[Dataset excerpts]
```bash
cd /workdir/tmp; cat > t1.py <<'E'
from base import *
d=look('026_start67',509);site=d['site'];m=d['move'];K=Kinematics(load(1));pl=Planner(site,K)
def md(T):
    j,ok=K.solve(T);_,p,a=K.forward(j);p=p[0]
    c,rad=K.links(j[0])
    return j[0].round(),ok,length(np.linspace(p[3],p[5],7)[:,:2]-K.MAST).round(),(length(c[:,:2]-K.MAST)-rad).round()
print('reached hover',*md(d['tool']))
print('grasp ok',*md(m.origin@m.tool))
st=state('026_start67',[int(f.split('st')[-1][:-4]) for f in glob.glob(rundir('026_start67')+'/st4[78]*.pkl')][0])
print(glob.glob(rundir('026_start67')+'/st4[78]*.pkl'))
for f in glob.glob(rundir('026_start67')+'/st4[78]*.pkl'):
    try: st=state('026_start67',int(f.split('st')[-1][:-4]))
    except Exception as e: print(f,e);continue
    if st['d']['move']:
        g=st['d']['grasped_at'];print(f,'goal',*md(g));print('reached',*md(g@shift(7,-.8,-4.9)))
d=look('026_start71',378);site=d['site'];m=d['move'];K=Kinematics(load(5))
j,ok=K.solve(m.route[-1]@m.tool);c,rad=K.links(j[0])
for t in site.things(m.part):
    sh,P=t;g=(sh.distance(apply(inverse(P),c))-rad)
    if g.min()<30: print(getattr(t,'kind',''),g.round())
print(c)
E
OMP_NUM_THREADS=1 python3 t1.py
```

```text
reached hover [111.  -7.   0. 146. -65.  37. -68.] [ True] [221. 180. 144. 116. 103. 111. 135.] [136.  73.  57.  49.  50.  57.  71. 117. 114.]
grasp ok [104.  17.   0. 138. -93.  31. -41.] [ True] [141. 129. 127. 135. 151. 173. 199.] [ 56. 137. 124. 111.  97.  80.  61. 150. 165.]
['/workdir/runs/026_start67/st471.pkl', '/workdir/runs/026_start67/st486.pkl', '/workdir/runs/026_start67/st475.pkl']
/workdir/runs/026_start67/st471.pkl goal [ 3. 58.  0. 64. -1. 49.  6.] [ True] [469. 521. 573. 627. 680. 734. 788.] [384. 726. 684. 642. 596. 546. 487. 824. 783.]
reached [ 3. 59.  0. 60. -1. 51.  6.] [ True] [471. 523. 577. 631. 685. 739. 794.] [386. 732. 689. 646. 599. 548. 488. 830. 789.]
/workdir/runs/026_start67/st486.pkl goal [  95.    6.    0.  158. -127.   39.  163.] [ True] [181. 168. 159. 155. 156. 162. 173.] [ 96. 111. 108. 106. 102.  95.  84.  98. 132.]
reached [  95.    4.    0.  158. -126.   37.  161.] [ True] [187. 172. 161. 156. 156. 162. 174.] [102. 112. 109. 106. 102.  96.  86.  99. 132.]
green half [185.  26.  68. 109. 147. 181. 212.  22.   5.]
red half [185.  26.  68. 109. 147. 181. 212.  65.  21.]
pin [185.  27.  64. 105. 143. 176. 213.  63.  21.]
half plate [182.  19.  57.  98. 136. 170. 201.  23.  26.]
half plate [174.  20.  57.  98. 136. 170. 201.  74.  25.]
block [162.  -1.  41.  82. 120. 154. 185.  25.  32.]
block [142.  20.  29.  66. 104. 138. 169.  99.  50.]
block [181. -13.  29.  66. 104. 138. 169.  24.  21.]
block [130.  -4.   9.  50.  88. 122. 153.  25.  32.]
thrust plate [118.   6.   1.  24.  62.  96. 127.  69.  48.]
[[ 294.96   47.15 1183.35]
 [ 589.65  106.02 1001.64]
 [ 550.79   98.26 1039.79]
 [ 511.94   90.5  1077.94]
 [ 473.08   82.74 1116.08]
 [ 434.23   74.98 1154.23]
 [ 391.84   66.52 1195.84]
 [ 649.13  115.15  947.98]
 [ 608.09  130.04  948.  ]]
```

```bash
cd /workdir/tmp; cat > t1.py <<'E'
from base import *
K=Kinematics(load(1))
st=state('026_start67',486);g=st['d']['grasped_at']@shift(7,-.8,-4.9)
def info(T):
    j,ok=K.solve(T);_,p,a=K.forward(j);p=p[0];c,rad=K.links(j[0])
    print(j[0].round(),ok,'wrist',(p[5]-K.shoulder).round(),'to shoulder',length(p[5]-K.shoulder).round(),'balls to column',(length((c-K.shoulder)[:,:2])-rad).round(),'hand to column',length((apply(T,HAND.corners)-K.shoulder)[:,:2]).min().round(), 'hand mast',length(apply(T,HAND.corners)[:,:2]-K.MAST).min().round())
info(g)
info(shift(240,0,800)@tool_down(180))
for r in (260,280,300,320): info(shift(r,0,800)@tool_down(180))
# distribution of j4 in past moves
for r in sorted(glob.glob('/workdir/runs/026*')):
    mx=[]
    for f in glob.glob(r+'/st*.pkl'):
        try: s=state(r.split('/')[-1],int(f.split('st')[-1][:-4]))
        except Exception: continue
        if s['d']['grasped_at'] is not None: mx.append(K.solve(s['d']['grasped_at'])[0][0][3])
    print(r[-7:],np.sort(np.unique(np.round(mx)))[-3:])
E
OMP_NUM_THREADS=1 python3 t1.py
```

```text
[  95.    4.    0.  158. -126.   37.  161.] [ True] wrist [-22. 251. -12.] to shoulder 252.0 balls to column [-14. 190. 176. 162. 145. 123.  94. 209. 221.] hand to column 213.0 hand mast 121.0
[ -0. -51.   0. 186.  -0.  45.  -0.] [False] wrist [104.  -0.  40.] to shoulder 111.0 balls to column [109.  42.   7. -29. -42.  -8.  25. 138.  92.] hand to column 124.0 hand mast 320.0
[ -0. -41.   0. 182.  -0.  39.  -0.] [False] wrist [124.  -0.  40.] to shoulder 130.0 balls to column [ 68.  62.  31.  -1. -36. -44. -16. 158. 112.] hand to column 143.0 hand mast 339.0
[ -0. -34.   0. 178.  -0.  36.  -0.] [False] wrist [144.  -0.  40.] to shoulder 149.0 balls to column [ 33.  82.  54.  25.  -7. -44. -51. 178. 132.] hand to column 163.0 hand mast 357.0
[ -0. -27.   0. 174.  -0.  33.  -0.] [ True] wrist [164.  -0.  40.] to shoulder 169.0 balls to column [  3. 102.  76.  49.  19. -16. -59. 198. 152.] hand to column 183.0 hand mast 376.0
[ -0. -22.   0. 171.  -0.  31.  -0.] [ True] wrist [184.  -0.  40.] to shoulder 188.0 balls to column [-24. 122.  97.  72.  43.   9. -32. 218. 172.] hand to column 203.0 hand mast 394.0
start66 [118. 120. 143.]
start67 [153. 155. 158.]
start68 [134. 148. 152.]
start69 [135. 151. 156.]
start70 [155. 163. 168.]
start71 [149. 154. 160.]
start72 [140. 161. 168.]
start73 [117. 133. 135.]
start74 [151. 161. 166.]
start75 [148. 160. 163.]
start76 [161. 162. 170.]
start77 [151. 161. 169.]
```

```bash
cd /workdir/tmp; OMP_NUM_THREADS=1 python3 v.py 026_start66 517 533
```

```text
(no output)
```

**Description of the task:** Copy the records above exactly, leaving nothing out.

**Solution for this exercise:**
```bash
cd /workdir/tmp; cat > t1.py <<'E'
from base import *
d=look('026_start67',509);site=d['site'];m=d['move'];K=Kinematics(load(1));pl=Planner(site,K)
def md(T):
    j,ok=K.solve(T);_,p,a=K.forward(j);p=p[0]
    c,rad=K.links(j[0])
    return j[0].round(),ok,length(np.linspace(p[3],p[5],7)[:,:2]-K.MAST).round(),(length(c[:,:2]-K.MAST)-rad).round()
print('reached hover',*md(d['tool']))
print('grasp ok',*md(m.origin@m.tool))
st=state('026_start67',[int(f.split('st')[-1][:-4]) for f in glob.glob(rundir('026_start67')+'/st4[78]*.pkl')][0])
print(glob.glob(rundir('026_start67')+'/st4[78]*.pkl'))
for f in glob.glob(rundir('026_start67')+'/st4[78]*.pkl'):
    try: st=state('026_start67',int(f.split('st')[-1][:-4]))
    except Exception as e: print(f,e);continue
    if st['d']['move']:
        g=st['d']['grasped_at'];print(f,'goal',*md(g));print('reached',*md(g@shift(7,-.8,-4.9)))
d=look('026_start71',378);site=d['site'];m=d['move'];K=Kinematics(load(5))
j,ok=K.solve(m.route[-1]@m.tool);c,rad=K.links(j[0])
for t in site.things(m.part):
    sh,P=t;g=(sh.distance(apply(inverse(P),c))-rad)
    if g.min()<30: print(getattr(t,'kind',''),g.round())
print(c)
E
OMP_NUM_THREADS=1 python3 t1.py
```

```text
reached hover [111.  -7.   0. 146. -65.  37. -68.] [ True] [221. 180. 144. 116. 103. 111. 135.] [136.  73.  57.  49.  50.  57.  71. 117. 114.]
grasp ok [104.  17.   0. 138. -93.  31. -41.] [ True] [141. 129. 127. 135. 151. 173. 199.] [ 56. 137. 124. 111.  97.  80.  61. 150. 165.]
['/workdir/runs/026_start67/st471.pkl', '/workdir/runs/026_start67/st486.pkl', '/workdir/runs/026_start67/st475.pkl']
/workdir/runs/026_start67/st471.pkl goal [ 3. 58.  0. 64. -1. 49.  6.] [ True] [469. 521. 573. 627. 680. 734. 788.] [384. 726. 684. 642. 596. 546. 487. 824. 783.]
reached [ 3. 59.  0. 60. -1. 51.  6.] [ True] [471. 523. 577. 631. 685. 739. 794.] [386. 732. 689. 646. 599. 548. 488. 830. 789.]
/workdir/runs/026_start67/st486.pkl goal [  95.    6.    0.  158. -127.   39.  163.] [ True] [181. 168. 159. 155. 156. 162. 173.] [ 96. 111. 108. 106. 102.  95.  84.  98. 132.]
reached [  95.    4.    0.  158. -126.   37.  161.] [ True] [187. 172. 161. 156. 156. 162. 174.] [102. 112. 109. 106. 102.  96.  86.  99. 132.]
green half [185.  26.  68. 109. 147. 181. 212.  22.   5.]
red half [185.  26.  68. 109. 147. 181. 212.  65.  21.]
pin [185.  27.  64. 105. 143. 176. 213.  63.  21.]
half plate [182.  19.  57.  98. 136. 170. 201.  23.  26.]
half plate [174.  20.  57.  98. 136. 170. 201.  74.  25.]
block [162.  -1.  41.  82. 120. 154. 185.  25.  32.]
block [142.  20.  29.  66. 104. 138. 169.  99.  50.]
block [181. -13.  29.  66. 104. 138. 169.  24.  21.]
block [130.  -4.   9.  50.  88. 122. 153.  25.  32.]
thrust plate [118.   6.   1.  24.  62.  96. 127.  69.  48.]
[[ 294.96   47.15 1183.35]
 [ 589.65  106.02 1001.64]
 [ 550.79   98.26 1039.79]
 [ 511.94   90.5  1077.94]
 [ 473.08   82.74 1116.08]
 [ 434.23   74.98 1154.23]
 [ 391.84   66.52 1195.84]
 [ 649.13  115.15  947.98]
 [ 608.09  130.04  948.  ]]
```

```bash
cd /workdir/tmp; cat > t1.py <<'E'
from base import *
K=Kinematics(load(1))
st=state('026_start67',486);g=st['d']['grasped_at']@shift(7,-.8,-4.9)
def info(T):
    j,ok=K.solve(T);_,p,a=K.forward(j);p=p[0];c,rad=K.links(j[0])
    print(j[0].round(),ok,'wrist',(p[5]-K.shoulder).round(),'to shoulder',length(p[5]-K.shoulder).round(),'balls to column',(length((c-K.shoulder)[:,:2])-rad).round(),'hand to column',length((apply(T,HAND.corners)-K.shoulder)[:,:2]).min().round(), 'hand mast',length(apply(T,HAND.corners)[:,:2]-K.MAST).min().round())
info(g)
info(shift(240,0,800)@tool_down(180))
for r in (260,280,300,320): info(shift(r,0,800)@tool_down(180))
# distribution of j4 in past moves
for r in sorted(glob.glob('/workdir/runs/026*')):
    mx=[]
    for f in glob.glob(r+'/st*.pkl'):
        try: s=state(r.split('/')[-1],int(f.split('st')[-1][:-4]))
        except Exception: continue
        if s['d']['grasped_at'] is not None: mx.append(K.solve(s['d']['grasped_at'])[0][0][3])
    print(r[-7:],np.sort(np.unique(np.round(mx)))[-3:])
E
OMP_NUM_THREADS=1 python3 t1.py
```

```text
[  95.    4.    0.  158. -126.   37.  161.] [ True] wrist [-22. 251. -12.] to shoulder 252.0 balls to column [-14. 190. 176. 162. 145. 123.  94. 209. 221.] hand to column 213.0 hand mast 121.0
[ -0. -51.   0. 186.  -0.  45.  -0.] [False] wrist [104.  -0.  40.] to shoulder 111.0 balls to column [109.  42.   7. -29. -42.  -8.  25. 138.  92.] hand to column 124.0 hand mast 320.0
[ -0. -41.   0. 182.  -0.  39.  -0.] [False] wrist [124.  -0.  40.] to shoulder 130.0 balls to column [ 68.  62.  31.  -1. -36. -44. -16. 158. 112.] hand to column 143.0 hand mast 339.0
[ -0. -34.   0. 178.  -0.  36.  -0.] [False] wrist [144.  -0.  40.] to shoulder 149.0 balls to column [ 33.  82.  54.  25.  -7. -44. -51. 178. 132.] hand to column 163.0 hand mast 357.0
[ -0. -27.   0. 174.  -0.  33.  -0.] [ True] wrist [164.  -0.  40.] to shoulder 169.0 balls to column [  3. 102.  76.  49.  19. -16. -59. 198. 152.] hand to column 183.0 hand mast 376.0
[ -0. -22.   0. 171.  -0.  31.  -0.] [ True] wrist [184.  -0.  40.] to shoulder 188.0 balls to column [-24. 122.  97.  72.  43.   9. -32. 218. 172.] hand to column 203.0 hand mast 394.0
start66 [118. 120. 143.]
start67 [153. 155. 158.]
start68 [134. 148. 152.]
start69 [135. 151. 156.]
start70 [155. 163. 168.]
start71 [149. 154. 160.]
start72 [140. 161. 168.]
start73 [117. 133. 135.]
start74 [151. 161. 166.]
start75 [148. 160. 163.]
start76 [161. 162. 170.]
start77 [151. 161. 169.]
```

```bash
cd /workdir/tmp; OMP_NUM_THREADS=1 python3 v.py 026_start66 517 533
```

```text
(no output)
```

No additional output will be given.